Abstract
Autistic children have difficulties in adapting their language for particular listeners and contexts. We asked whether these difficulties are more prominent when children are required to be cognitively flexible, when changing how they have previously referred to a particular object. We compared autistic (N = 30) with neuro-typical 5- to 7-year-olds. Each child participated in two conditions. In the switch condition, the same animal had to be re-described across trials to be appropriately informative (e.g. a participant could appropriately describe a picture as ‘dog’ on one trial but later the participant needed to re-describe the same picture as ‘spotty dog’ to differentiate it from a co-present black dog). In the no-switch condition, no picture needed to be re-described. Nonetheless, the conditions were matched regarding the requirement to use both complex (e.g. spotty cat) versus simple expressions (e.g. horse). Autistic children were more over-informative than peers even prior to the requirement to re-describe an animal. Overall, we found a main effect of the switch condition and no interaction with group. Switching a description hinders the ability of children to be appropriately informative. As autistic children are generally less appropriately informative, the requirement to switch leads to particularly poor performance in autism.
Lay abstract
The way autistic individuals use language often gives the impression that they are not considering how much information listeners need in a given context.
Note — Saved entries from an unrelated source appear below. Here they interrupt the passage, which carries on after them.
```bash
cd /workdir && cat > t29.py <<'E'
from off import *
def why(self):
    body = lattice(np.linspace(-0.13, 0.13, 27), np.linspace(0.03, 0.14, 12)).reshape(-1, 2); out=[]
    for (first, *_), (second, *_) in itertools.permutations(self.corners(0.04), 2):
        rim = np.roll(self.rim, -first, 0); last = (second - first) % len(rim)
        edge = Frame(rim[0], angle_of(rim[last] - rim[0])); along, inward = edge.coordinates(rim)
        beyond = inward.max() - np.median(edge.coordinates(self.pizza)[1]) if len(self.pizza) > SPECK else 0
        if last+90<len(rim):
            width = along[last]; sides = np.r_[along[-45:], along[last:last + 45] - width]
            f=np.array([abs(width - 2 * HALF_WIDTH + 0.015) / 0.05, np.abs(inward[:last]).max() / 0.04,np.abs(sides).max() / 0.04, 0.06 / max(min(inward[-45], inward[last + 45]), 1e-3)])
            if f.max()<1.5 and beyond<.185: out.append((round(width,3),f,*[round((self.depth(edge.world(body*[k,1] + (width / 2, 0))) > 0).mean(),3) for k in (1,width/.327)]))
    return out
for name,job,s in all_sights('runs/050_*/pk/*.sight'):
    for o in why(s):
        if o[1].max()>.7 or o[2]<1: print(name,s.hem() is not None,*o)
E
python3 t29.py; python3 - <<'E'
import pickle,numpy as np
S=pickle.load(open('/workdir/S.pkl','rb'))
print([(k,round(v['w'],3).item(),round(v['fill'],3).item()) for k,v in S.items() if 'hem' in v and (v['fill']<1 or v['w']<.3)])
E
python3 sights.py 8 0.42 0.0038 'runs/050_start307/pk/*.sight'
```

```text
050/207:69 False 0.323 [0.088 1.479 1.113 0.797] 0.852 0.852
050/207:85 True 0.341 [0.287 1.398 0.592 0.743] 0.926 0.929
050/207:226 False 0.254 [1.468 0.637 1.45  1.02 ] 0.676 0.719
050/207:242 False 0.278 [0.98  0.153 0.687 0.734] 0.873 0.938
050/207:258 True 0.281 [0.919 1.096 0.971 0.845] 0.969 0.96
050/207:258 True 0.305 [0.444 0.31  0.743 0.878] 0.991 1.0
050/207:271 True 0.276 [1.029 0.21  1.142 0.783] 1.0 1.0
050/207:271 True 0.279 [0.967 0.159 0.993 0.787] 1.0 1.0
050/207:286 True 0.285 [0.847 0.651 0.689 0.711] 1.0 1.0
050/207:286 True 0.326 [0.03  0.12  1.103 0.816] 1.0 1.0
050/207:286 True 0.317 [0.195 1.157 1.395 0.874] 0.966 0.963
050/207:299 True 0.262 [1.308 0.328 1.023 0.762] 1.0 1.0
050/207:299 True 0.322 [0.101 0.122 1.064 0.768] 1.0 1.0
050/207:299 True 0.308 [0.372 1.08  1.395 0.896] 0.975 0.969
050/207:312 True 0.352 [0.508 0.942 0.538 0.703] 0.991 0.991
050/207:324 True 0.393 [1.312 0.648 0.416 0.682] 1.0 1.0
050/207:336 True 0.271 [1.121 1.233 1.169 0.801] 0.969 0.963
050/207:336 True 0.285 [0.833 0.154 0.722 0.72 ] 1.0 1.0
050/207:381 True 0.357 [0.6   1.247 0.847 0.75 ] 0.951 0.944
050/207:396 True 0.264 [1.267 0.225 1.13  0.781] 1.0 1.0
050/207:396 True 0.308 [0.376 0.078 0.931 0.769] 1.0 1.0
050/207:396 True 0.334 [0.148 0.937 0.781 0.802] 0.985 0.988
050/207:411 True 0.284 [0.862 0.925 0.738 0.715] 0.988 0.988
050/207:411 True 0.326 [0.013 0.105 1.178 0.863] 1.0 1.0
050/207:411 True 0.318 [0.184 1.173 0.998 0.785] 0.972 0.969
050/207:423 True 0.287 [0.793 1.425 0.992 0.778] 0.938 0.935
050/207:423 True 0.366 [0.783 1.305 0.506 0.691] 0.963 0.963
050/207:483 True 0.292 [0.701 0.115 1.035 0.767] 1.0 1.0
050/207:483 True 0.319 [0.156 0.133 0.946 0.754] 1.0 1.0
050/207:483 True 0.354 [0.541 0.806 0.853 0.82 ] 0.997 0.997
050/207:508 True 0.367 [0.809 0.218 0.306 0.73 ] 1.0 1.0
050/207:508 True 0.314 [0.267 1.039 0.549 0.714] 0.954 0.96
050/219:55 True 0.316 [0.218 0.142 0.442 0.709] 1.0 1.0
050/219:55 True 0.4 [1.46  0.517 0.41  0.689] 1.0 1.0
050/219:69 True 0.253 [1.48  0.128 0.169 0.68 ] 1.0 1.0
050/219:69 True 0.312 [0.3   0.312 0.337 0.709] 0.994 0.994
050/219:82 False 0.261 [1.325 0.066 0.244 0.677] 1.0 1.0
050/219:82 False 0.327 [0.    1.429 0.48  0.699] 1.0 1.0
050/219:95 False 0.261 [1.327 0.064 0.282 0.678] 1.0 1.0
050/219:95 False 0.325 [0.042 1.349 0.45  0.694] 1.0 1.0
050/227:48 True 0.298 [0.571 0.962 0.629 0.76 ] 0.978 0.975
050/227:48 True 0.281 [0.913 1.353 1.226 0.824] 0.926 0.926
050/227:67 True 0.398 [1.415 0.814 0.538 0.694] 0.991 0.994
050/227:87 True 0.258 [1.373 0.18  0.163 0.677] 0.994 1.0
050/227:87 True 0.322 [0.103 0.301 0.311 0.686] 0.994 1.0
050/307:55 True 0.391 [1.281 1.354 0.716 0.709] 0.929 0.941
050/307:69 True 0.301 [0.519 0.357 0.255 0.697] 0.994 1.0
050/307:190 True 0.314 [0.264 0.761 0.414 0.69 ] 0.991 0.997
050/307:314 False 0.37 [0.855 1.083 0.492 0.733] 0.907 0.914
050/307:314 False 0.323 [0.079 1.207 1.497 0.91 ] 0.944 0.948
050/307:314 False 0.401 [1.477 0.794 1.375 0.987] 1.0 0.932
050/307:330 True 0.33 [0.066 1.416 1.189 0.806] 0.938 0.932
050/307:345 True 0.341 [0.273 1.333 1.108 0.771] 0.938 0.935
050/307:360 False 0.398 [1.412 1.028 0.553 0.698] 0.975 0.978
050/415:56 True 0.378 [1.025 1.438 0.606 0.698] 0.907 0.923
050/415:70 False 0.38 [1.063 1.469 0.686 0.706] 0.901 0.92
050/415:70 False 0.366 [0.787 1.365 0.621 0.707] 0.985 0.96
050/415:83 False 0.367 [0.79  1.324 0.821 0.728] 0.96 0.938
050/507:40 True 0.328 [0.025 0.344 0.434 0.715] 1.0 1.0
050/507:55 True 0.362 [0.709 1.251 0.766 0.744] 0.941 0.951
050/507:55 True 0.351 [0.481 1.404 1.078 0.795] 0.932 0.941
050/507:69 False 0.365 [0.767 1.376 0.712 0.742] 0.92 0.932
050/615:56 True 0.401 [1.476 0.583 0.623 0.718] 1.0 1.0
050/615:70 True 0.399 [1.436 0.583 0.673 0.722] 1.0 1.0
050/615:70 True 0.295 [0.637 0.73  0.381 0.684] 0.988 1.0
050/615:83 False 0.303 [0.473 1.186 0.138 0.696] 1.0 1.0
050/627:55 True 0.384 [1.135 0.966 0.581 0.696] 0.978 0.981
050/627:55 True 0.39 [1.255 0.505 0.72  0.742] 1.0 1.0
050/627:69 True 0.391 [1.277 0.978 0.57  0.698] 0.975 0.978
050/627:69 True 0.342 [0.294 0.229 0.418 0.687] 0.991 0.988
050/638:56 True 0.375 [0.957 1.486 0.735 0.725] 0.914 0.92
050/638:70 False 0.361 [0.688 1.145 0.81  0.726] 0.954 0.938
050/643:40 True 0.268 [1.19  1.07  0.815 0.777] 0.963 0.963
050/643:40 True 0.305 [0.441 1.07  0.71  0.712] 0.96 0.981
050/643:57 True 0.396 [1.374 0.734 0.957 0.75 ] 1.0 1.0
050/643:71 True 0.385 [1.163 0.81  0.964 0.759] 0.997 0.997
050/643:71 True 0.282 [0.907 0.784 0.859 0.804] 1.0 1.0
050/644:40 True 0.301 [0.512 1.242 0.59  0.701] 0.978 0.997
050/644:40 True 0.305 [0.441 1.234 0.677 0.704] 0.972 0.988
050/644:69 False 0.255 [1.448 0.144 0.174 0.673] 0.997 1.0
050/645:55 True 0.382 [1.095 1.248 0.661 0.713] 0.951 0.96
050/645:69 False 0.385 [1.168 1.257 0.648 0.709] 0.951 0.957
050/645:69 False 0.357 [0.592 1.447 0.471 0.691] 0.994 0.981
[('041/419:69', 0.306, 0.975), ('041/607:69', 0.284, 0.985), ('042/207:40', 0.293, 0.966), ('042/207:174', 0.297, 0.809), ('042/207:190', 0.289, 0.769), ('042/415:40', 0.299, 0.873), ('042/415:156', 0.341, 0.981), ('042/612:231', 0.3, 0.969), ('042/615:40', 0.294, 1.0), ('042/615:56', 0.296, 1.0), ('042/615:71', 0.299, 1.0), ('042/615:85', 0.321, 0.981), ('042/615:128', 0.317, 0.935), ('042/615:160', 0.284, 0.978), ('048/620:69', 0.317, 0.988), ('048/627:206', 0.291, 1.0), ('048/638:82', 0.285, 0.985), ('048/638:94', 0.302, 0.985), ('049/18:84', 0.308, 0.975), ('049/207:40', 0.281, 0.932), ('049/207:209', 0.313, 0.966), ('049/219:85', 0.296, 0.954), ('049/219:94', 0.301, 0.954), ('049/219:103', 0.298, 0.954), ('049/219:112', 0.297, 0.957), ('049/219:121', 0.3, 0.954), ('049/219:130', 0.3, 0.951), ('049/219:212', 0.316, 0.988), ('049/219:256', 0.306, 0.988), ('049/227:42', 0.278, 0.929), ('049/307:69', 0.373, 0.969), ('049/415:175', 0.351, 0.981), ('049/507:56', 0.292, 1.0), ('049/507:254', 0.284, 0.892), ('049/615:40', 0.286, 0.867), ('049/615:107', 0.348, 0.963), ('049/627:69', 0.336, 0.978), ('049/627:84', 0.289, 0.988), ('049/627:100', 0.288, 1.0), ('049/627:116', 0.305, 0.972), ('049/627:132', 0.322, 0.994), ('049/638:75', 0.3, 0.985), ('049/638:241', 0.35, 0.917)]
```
The same child can give too much information in one context (e.g. saying ‘the big cup’ with only one cup present) and too little information in another context (e.g. entering a room and announcing ‘the red one’ when the listener has no prior knowledge regarding what this refers to). We asked whether many autistic children particularly struggle to tailor their language appropriately in situations where this means changing how they have previously described something. That is, if a speaker has recently described an object as ‘the cup’, the need to switch to describing it as ‘the big cup’ could hinder the speaker’s ability to use language in a context-appropriate way. We found that switching descriptions indeed makes it more difficult for children to use language in a context-appropriate way, but that this effect did not play out differently for autistic versus neuro-typical children. Autistic children were, however, less likely to provide a context-appropriate amount of information overall than were neuro-typical peers. The combination of these effects meant that when object re-description was required, autistic children only produced an appropriate description half the time. In contrast, without a requirement to re-describe, autistic children could indeed take listener informational needs into account. Applied professionals should consider whether a requirement to change the way the child has previously said something may hinder a child’s ability to communicate effectively.
Keywords
Introduction
Two key diagnostic criteria for autism are, first, impairments in social communications and, second, difficulties with adapting behaviour to particular contexts. An autistic behaviour incorporating both these symptoms pertains to difficulties adapting one’s language for particular listeners and contexts (Arnold et al., 2009; Nadig et al., 2010). This can be most easily measured in relation to how individuals refer to objects. The same object can be described using a simple referring expression such as ‘the cup’ or a complex referring expression (e.g. ‘the big cup’). For the referring expression to be ‘appropriate’, the speaker must take into account what the listener knows and can see.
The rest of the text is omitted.